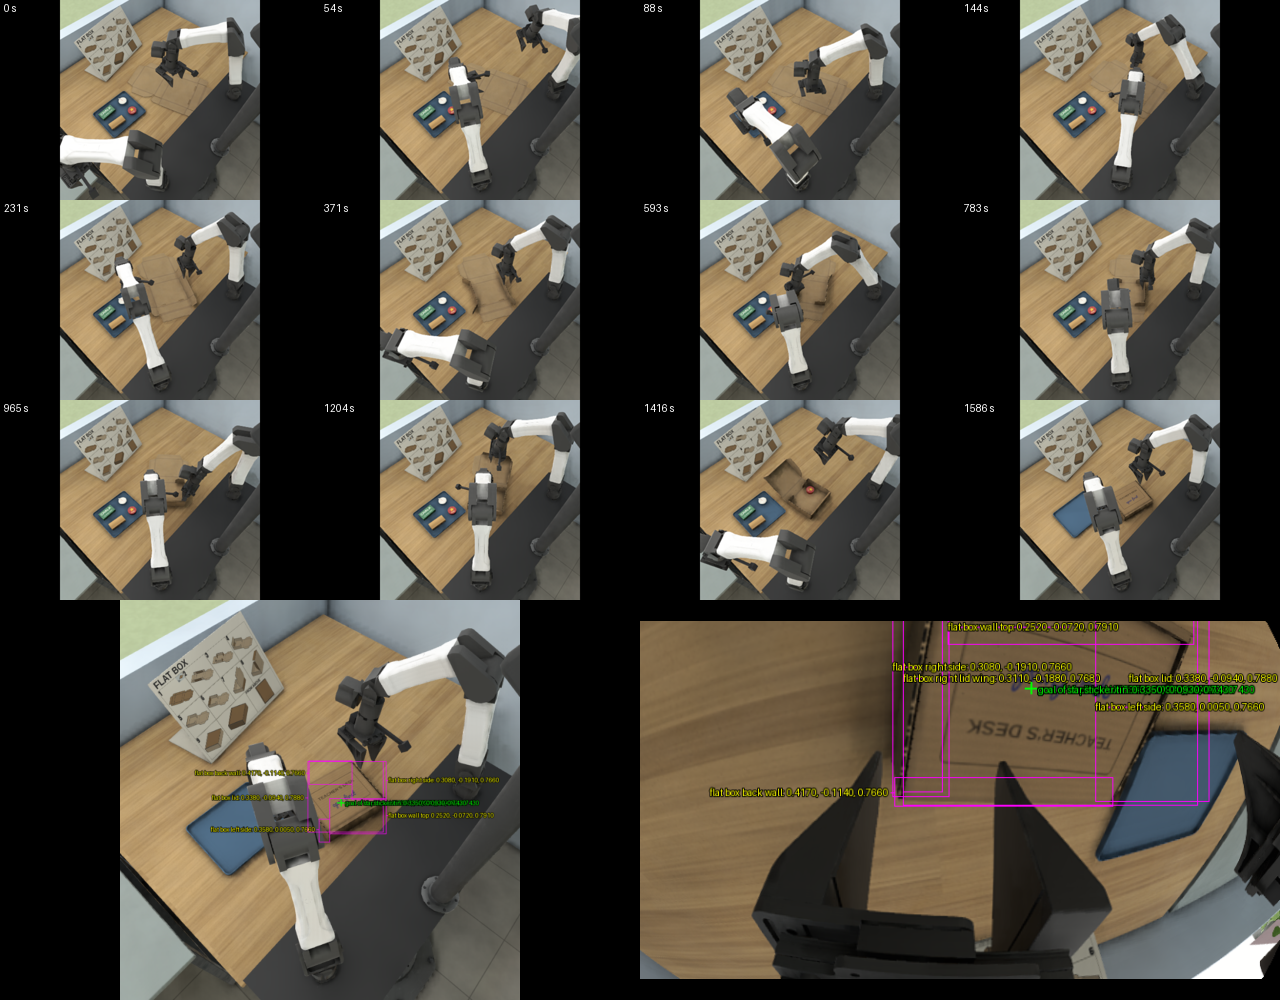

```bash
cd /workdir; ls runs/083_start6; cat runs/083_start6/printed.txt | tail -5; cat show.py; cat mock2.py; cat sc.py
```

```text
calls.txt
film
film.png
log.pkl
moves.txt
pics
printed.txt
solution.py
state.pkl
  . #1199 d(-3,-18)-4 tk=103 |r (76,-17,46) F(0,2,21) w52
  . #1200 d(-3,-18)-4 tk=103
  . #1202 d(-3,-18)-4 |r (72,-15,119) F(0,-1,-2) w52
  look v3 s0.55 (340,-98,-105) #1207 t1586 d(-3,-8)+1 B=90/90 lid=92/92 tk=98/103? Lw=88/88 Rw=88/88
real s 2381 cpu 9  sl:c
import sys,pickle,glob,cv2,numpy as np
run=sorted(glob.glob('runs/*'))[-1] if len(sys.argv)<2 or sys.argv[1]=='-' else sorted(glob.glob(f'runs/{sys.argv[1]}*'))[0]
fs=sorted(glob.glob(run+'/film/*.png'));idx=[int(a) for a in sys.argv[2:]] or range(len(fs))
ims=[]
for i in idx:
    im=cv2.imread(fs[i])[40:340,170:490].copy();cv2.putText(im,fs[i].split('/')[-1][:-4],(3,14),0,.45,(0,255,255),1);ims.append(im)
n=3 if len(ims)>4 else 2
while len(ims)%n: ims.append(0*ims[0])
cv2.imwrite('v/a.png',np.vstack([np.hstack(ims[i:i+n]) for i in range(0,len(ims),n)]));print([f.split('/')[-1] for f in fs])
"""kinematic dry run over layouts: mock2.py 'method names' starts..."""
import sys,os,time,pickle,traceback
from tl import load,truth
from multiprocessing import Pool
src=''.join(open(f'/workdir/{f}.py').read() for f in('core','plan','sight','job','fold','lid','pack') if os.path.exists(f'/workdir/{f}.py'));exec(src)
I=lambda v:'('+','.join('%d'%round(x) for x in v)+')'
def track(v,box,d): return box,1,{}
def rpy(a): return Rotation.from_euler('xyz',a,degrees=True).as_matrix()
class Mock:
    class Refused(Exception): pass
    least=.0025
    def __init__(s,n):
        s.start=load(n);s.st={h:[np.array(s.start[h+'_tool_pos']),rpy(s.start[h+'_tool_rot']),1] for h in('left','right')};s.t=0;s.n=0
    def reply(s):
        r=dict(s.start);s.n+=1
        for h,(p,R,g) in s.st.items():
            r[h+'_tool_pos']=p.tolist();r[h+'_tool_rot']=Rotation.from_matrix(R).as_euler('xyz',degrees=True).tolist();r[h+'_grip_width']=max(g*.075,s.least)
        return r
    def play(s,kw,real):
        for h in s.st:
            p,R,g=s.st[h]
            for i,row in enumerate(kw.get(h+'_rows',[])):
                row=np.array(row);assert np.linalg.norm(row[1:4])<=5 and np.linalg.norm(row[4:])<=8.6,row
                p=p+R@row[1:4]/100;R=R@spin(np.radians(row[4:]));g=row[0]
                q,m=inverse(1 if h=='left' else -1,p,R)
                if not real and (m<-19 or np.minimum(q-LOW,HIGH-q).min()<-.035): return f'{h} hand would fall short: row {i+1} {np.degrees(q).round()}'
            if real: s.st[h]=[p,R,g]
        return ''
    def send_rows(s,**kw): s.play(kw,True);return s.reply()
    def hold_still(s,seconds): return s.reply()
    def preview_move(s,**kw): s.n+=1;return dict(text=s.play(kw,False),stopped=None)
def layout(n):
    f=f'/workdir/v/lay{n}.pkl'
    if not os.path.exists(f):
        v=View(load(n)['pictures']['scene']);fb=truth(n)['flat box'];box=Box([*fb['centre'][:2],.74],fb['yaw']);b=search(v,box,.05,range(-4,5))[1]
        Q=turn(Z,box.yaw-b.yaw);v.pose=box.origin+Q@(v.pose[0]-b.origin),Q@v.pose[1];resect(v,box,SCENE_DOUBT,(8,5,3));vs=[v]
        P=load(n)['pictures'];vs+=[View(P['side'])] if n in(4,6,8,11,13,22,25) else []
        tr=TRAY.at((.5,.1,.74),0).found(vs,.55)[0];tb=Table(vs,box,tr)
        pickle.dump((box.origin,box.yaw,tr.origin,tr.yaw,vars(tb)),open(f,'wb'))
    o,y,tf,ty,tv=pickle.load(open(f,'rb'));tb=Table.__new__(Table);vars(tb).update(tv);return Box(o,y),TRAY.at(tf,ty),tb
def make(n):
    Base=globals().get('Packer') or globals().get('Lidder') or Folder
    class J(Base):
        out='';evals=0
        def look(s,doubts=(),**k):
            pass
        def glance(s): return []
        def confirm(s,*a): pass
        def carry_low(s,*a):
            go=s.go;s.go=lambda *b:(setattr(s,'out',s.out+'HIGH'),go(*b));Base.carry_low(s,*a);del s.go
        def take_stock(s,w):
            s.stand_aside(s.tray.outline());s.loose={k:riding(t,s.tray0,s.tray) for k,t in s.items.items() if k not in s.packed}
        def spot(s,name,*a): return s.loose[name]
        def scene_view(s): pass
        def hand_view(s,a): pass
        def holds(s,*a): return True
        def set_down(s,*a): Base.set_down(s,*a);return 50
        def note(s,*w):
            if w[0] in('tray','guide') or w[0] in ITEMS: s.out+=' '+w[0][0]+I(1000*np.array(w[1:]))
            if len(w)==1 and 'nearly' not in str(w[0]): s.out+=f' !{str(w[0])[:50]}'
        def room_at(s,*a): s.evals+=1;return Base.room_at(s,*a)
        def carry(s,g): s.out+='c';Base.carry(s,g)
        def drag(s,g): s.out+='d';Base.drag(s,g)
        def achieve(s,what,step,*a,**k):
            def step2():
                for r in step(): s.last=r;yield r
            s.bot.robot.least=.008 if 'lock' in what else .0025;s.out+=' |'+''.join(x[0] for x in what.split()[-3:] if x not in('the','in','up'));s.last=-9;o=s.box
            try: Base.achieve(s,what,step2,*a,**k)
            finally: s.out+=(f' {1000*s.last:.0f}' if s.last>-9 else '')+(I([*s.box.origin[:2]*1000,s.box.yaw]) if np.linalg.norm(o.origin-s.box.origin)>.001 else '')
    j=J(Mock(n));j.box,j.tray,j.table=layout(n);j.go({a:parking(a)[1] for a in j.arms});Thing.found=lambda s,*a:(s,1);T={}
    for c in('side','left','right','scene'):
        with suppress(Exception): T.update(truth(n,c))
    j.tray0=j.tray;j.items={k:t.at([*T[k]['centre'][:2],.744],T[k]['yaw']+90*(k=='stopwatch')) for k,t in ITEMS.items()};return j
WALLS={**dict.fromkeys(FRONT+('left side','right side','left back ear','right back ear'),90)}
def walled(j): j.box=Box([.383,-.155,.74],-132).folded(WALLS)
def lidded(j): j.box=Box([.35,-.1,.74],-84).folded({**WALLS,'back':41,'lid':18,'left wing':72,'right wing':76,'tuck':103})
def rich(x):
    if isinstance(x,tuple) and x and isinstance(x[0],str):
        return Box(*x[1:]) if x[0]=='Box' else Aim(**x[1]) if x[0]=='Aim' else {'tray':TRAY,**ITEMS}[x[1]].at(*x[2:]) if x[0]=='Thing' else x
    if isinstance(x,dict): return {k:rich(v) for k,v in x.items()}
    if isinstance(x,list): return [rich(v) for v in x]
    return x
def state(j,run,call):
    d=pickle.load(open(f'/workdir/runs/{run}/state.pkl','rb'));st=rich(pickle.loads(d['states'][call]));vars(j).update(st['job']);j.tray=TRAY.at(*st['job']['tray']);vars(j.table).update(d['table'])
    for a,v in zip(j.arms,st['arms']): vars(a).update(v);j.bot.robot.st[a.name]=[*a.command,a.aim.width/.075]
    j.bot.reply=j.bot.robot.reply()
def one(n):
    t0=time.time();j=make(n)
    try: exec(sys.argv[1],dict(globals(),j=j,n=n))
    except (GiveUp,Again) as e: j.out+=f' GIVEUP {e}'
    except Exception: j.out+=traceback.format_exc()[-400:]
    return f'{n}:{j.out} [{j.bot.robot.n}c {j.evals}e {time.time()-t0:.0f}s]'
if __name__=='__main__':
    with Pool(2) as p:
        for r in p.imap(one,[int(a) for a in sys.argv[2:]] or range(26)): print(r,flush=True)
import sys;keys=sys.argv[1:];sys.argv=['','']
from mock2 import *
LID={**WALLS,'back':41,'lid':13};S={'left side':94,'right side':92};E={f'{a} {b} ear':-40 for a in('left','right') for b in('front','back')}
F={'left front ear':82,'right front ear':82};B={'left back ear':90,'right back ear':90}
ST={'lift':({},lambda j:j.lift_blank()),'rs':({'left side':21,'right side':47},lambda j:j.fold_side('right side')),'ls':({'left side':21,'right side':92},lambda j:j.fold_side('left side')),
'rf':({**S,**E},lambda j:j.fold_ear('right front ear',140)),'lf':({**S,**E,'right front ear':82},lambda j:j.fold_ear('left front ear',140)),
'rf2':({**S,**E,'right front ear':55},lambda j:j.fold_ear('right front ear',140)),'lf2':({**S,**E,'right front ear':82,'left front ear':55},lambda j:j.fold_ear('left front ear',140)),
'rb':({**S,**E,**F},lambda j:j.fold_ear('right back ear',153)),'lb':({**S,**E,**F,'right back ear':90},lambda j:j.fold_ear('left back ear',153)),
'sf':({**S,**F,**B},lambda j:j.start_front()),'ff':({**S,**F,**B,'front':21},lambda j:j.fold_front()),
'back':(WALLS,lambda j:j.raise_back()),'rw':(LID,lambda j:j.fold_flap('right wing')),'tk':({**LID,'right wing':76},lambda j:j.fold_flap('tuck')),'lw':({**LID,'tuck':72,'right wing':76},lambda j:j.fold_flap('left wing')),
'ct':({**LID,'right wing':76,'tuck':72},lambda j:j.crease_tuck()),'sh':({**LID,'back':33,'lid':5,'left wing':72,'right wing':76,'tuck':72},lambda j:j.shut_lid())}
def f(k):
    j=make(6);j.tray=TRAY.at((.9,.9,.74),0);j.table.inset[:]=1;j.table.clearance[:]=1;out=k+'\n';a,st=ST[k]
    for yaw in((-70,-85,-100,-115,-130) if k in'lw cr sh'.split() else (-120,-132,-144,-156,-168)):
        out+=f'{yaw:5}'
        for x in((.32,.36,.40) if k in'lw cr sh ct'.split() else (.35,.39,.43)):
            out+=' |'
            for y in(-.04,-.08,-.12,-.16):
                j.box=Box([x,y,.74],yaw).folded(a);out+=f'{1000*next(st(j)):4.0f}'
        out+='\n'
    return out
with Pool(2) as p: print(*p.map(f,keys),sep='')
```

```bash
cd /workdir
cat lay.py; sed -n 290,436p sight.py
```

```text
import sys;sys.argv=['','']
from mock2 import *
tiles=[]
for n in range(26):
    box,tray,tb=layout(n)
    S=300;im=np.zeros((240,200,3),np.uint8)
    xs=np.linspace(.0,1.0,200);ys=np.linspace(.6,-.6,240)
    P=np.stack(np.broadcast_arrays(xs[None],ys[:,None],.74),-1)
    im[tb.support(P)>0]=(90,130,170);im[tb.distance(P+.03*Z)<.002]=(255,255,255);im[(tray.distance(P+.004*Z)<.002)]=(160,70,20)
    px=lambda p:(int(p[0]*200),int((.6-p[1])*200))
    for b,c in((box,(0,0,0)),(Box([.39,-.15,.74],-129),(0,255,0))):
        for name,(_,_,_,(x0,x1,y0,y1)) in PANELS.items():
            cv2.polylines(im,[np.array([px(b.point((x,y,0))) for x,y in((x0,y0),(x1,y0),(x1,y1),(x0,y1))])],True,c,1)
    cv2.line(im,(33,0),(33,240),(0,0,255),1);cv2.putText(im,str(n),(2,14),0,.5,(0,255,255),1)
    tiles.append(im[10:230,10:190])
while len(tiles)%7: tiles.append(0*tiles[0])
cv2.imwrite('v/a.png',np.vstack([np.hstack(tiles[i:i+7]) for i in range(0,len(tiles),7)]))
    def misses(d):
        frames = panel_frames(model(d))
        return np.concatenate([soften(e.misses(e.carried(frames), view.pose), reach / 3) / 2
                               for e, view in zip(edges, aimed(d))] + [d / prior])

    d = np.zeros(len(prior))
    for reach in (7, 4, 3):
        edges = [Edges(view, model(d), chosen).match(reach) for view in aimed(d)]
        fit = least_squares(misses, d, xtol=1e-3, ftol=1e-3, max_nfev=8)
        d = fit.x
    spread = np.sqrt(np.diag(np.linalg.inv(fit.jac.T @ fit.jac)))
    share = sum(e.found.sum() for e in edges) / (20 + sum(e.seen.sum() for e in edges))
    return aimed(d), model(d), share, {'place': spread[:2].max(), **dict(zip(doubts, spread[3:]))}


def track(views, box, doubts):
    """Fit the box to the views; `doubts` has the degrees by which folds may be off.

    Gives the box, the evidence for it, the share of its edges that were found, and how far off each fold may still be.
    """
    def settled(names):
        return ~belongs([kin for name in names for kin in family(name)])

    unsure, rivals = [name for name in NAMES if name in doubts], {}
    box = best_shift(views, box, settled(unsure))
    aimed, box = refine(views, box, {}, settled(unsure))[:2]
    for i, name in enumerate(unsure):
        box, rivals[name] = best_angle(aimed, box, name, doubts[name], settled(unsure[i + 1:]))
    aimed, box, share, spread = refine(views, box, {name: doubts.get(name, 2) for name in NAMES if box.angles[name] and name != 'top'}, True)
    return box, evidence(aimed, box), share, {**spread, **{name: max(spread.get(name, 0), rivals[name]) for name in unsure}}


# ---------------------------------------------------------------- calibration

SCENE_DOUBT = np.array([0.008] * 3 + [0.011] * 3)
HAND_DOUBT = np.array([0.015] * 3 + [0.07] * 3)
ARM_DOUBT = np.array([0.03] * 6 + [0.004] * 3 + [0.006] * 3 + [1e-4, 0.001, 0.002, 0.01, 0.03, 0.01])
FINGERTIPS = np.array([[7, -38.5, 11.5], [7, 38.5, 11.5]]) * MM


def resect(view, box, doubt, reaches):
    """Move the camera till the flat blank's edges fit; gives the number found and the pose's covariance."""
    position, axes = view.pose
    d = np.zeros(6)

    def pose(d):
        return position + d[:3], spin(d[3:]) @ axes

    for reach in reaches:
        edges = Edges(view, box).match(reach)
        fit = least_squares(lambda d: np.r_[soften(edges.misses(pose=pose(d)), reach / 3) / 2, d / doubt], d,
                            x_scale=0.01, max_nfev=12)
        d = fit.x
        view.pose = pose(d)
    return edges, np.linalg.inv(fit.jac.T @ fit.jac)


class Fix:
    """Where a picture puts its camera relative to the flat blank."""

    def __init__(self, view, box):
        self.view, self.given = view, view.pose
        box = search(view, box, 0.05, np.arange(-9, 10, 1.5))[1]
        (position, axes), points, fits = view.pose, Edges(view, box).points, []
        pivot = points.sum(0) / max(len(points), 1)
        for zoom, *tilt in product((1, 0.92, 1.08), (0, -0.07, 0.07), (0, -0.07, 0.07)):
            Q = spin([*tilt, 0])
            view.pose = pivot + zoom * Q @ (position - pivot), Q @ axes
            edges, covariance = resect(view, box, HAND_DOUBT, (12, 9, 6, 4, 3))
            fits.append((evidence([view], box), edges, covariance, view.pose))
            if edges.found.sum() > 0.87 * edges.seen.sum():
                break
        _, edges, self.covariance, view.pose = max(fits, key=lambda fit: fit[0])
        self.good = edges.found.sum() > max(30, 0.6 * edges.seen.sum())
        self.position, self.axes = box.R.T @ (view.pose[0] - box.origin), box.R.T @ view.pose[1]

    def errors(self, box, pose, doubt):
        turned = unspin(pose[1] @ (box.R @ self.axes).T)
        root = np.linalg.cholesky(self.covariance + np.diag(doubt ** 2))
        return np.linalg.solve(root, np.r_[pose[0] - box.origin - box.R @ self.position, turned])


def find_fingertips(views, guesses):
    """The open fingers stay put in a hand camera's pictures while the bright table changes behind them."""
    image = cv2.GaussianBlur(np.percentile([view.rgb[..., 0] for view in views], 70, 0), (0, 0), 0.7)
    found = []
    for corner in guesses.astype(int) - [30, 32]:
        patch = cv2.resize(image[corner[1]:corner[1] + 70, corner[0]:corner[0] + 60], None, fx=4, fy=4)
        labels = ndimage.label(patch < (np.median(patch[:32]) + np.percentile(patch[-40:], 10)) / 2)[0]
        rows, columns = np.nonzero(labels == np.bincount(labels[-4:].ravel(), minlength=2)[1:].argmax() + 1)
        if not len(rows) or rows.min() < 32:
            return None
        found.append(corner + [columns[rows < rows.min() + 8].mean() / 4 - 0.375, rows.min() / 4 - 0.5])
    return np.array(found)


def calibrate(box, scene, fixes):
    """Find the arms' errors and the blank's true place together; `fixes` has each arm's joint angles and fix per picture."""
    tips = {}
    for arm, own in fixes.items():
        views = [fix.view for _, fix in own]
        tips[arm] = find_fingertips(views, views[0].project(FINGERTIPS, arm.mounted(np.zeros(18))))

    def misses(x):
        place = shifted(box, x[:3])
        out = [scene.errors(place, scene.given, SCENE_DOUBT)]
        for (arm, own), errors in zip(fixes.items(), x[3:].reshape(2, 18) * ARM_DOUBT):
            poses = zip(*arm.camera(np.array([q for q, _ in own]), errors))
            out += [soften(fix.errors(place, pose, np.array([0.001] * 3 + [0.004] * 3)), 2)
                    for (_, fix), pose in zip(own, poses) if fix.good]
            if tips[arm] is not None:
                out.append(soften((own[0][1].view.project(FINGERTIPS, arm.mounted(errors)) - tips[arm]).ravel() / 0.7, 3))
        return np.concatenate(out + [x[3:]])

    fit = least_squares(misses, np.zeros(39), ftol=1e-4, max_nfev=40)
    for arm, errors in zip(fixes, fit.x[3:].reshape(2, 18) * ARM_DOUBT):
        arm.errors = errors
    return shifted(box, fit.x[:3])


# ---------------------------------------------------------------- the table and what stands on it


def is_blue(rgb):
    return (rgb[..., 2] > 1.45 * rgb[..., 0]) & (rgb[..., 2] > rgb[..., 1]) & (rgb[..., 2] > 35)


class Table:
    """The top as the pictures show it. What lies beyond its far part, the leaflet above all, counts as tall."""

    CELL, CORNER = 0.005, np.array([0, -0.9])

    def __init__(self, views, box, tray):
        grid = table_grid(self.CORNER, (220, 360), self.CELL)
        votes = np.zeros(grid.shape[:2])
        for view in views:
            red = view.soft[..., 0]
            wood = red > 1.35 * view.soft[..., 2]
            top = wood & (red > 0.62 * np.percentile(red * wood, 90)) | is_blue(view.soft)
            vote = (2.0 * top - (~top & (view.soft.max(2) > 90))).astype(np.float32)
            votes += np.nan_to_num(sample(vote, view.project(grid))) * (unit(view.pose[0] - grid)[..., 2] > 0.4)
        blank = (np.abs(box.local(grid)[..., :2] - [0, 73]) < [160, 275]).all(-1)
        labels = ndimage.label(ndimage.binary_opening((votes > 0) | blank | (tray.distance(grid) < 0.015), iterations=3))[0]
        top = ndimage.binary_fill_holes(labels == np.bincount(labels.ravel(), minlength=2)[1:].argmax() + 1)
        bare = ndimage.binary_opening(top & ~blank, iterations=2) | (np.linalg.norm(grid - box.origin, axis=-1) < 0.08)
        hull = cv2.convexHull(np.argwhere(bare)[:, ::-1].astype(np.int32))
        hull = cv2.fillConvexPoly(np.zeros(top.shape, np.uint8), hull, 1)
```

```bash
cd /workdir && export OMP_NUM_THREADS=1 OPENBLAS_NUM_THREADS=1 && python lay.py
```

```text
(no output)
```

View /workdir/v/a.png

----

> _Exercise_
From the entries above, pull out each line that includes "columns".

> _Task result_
        rows, columns = np.nonzero(labels == np.bincount(labels[-4:].ravel(), minlength=2)[1:].argmax() + 1)
        found.append(corner + [columns[rows < rows.min() + 8].mean() / 4 - 0.375, rows.min() / 4 - 0.5])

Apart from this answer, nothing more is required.